O Ministério Público sueco tem abandonou sua investigação sobre o comportamento do rapper holandês Joost Klein durante o Festival Eurovisão da Canção deste ano em Malmo.
Klein, cuja canção Europapa foi uma das competições favoritosfoi desclassificado no dia da final após um incidente no ensaio de quinta-feira entre ele e uma cinegrafista.
Klein foi desclassificado após uma reclamação formal de uma cinegrafista que disse ter sido ameaçada pelo artista holandês.
A emissora holandesa AvroTros admitiu que Klein fez um “movimento ameaçador” quando foi filmado contra sua vontade nos bastidores, o que violou os acordos que tinha sido feito, mas disse que não havia tocado na mulher envolvida.
O promotor sueco disse que Klein “fez um movimento” que atingiu a câmera da mulher, mas que aconteceu “rápido” e foi interpretado de forma diferente por várias testemunhas oculares.
“Hoje encerrei a investigação porque não posso provar que o ato foi capaz de causar medo sério ou que o homem tinha qualquer intenção desse tipo”, disse o promotor sênior Fredrik Jönsson em um comunicado.

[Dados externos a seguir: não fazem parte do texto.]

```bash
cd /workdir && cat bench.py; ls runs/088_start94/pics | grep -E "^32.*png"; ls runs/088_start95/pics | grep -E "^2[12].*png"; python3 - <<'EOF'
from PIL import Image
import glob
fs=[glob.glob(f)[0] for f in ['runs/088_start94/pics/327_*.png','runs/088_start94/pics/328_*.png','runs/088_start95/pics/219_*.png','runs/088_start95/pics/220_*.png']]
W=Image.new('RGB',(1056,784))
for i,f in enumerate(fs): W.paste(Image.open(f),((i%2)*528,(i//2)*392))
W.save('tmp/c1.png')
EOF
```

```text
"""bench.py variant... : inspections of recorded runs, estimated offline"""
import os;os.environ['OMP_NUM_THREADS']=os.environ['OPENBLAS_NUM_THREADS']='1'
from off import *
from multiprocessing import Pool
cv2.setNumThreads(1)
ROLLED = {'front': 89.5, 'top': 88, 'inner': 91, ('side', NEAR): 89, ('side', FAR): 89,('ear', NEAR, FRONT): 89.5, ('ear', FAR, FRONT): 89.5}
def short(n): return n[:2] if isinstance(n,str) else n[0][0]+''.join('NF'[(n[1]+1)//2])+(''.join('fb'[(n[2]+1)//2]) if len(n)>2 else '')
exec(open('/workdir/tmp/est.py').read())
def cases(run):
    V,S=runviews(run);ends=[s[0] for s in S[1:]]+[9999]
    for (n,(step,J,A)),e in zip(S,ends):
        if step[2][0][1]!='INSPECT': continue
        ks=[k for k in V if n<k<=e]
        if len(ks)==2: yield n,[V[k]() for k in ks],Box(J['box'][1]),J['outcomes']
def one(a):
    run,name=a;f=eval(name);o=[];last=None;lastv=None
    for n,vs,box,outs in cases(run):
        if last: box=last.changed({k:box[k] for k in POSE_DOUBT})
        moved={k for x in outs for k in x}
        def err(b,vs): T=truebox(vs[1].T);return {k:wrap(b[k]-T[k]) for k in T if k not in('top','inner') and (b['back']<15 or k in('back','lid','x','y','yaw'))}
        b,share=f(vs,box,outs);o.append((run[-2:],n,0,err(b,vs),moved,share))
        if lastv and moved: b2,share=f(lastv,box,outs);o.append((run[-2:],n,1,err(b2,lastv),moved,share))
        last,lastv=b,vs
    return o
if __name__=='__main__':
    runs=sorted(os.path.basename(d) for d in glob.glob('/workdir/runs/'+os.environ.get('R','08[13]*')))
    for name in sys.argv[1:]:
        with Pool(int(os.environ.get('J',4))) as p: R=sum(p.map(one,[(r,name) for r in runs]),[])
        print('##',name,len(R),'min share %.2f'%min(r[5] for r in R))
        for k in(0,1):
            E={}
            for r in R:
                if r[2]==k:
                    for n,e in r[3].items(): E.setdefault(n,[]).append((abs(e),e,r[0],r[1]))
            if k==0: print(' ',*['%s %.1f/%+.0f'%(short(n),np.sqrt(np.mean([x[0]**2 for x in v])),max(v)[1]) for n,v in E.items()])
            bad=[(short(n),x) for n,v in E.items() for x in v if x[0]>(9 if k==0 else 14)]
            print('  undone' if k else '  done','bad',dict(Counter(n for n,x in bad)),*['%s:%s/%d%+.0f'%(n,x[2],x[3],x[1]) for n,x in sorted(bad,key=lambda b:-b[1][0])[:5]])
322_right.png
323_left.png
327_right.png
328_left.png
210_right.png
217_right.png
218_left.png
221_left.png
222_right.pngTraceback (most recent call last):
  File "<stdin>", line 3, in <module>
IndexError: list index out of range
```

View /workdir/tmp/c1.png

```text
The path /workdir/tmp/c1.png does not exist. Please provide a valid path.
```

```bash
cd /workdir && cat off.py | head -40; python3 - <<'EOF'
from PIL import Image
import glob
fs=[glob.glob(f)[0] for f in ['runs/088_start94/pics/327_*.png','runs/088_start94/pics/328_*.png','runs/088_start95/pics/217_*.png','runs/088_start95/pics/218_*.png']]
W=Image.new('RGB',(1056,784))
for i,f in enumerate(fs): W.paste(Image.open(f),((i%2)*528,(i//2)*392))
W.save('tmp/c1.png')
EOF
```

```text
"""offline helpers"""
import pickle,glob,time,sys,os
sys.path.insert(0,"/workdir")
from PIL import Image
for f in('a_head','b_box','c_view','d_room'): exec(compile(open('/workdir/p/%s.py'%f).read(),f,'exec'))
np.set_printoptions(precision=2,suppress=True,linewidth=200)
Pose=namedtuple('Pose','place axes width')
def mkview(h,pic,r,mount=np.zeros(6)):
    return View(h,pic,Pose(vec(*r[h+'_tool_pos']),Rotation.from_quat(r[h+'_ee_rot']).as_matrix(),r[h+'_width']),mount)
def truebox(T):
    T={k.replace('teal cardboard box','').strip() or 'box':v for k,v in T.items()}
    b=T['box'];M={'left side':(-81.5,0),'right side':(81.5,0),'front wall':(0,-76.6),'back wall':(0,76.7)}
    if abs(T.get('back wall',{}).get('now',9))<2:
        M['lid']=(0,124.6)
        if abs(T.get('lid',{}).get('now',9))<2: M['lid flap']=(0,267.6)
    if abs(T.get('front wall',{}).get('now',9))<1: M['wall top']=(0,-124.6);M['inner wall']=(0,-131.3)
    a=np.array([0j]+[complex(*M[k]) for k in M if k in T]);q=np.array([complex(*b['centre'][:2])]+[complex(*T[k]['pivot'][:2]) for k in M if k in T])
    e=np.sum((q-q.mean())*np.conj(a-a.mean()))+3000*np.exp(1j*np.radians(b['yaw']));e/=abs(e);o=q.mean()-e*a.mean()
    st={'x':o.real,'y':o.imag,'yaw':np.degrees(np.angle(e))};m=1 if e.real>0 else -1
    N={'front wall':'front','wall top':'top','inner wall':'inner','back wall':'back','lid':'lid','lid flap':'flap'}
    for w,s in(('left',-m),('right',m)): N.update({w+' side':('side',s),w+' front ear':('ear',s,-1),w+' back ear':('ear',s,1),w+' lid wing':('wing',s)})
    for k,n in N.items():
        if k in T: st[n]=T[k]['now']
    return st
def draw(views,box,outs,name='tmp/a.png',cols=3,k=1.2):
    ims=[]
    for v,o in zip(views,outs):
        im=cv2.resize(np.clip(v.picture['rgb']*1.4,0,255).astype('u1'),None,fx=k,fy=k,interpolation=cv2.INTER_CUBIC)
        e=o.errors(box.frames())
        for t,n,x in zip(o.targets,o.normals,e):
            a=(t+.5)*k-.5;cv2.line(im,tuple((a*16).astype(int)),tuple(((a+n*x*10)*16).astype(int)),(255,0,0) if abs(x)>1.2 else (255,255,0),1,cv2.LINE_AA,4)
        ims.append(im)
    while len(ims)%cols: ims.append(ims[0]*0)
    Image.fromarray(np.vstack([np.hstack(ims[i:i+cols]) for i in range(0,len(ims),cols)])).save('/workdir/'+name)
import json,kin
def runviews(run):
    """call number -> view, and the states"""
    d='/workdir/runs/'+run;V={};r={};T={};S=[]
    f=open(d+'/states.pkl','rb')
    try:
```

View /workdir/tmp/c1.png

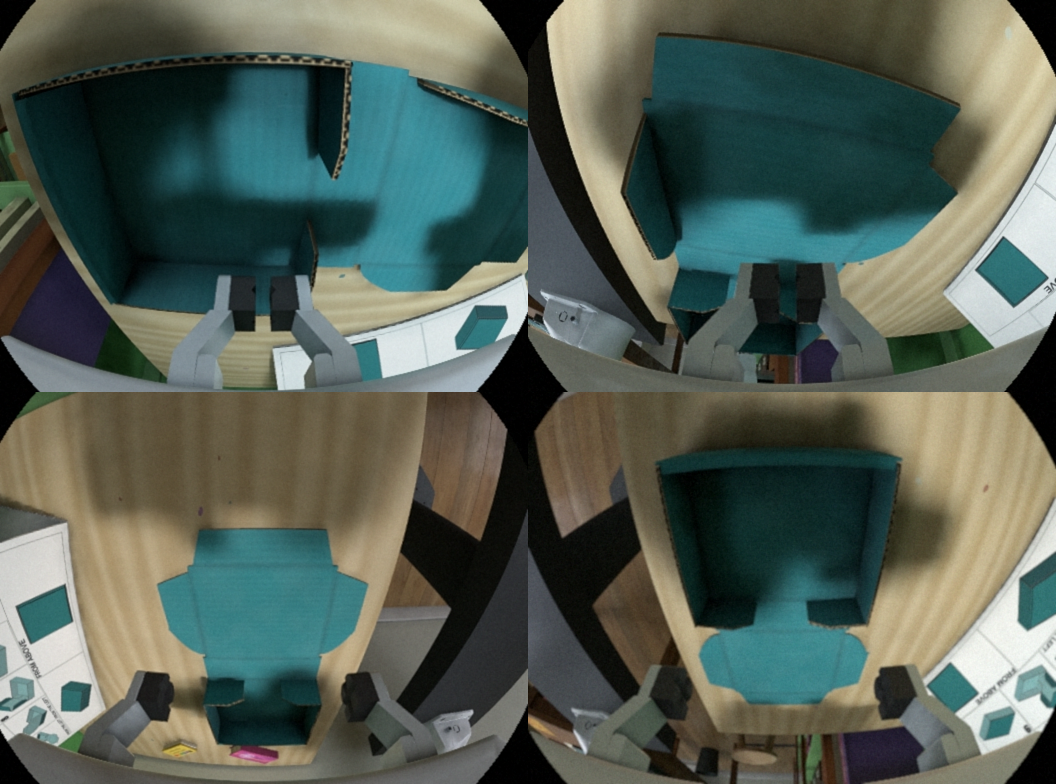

O A União Europeia de Radiodifusão emitiu uma declaração logo após o incidente original ditado que a versão holandesa dos acontecimentos não correspondia aos relatos das testemunhas.
“Joost’s comportamento estava em clara violação das regras do concurso, que são projetadas para garantir há um ambiente de trabalho seguro para todos os funcionários e para proteger a produção”, disse o comunicado da EBU.
A AvroTros disse em um comunicado na segunda-feira que “ainda está profundamente decepcionada que a aventura de Joost Klein e de toda a Holanda na Europa tenha terminado brutalmente dessa forma”. “Desde o início, dissemos que essa desqualificação era desnecessária e desproporcional e agora parece ser”, disse o comunicado.
Reunião
A AvroTros disse que agora pretende ter uma reunião com a EBU em “muito pouco tempo”, que “se concentrará nesta desqualificação injusta”.
“Também discutiremos todas as nossas outras objeções sobre o curso dos eventos nos bastidores do concurso de música que enviamos anteriormente à EBU em uma carta abrangente de objeção, que até o momento permaneceu sem resposta.”
Vários outros concorrentes falaram sobre a atmosfera tóxica no concurso.
Nem a EBU nem Klein comentaram ainda a decisão do promotor sueco.